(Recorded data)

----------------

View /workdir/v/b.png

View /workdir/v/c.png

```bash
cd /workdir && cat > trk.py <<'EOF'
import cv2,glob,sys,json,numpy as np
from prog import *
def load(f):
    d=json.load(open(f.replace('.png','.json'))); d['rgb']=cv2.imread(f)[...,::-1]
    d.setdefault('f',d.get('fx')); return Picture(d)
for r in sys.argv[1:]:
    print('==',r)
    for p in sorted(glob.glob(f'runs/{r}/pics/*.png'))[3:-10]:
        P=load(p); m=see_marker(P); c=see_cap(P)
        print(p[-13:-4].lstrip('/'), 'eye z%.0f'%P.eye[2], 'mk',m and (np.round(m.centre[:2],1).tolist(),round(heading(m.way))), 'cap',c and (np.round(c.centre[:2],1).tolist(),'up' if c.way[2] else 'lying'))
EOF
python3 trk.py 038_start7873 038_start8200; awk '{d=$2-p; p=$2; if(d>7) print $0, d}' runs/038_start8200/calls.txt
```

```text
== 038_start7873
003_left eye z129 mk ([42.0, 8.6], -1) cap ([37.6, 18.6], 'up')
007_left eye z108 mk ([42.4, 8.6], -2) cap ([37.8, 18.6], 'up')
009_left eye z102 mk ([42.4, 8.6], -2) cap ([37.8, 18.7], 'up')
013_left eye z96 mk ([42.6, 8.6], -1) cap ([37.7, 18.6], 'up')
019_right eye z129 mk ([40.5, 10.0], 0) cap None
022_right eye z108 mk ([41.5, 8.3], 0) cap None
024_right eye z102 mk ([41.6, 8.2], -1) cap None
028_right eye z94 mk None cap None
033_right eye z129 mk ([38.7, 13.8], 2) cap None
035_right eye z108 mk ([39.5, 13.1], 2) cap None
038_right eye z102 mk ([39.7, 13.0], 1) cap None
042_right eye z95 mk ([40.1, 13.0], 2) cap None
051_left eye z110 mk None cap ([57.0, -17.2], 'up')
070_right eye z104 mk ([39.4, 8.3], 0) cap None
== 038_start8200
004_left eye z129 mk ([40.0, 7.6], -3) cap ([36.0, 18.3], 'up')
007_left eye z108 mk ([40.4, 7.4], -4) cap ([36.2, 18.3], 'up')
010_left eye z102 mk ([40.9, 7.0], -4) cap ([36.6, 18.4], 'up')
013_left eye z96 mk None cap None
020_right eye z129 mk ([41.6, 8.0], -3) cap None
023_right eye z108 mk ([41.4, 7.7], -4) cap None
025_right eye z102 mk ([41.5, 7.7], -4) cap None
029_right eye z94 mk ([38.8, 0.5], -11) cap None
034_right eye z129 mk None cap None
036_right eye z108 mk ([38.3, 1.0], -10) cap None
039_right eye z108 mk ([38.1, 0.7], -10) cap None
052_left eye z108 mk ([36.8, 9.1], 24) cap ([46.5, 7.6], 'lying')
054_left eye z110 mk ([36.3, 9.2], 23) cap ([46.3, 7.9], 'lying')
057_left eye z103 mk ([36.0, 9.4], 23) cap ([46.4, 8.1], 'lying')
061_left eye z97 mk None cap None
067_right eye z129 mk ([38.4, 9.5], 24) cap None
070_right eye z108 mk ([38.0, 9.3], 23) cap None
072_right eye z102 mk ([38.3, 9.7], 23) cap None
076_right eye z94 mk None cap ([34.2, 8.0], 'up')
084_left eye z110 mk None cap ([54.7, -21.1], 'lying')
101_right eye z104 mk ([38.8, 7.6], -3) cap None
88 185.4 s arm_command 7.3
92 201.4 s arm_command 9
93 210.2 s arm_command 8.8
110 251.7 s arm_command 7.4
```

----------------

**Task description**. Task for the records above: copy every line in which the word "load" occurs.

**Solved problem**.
def load(f):
    d=json.load(open(f.replace('.png','.json'))); d['rgb']=cv2.imread(f)[...,::-1]
        P=load(p); m=see_marker(P); c=see_cap(P)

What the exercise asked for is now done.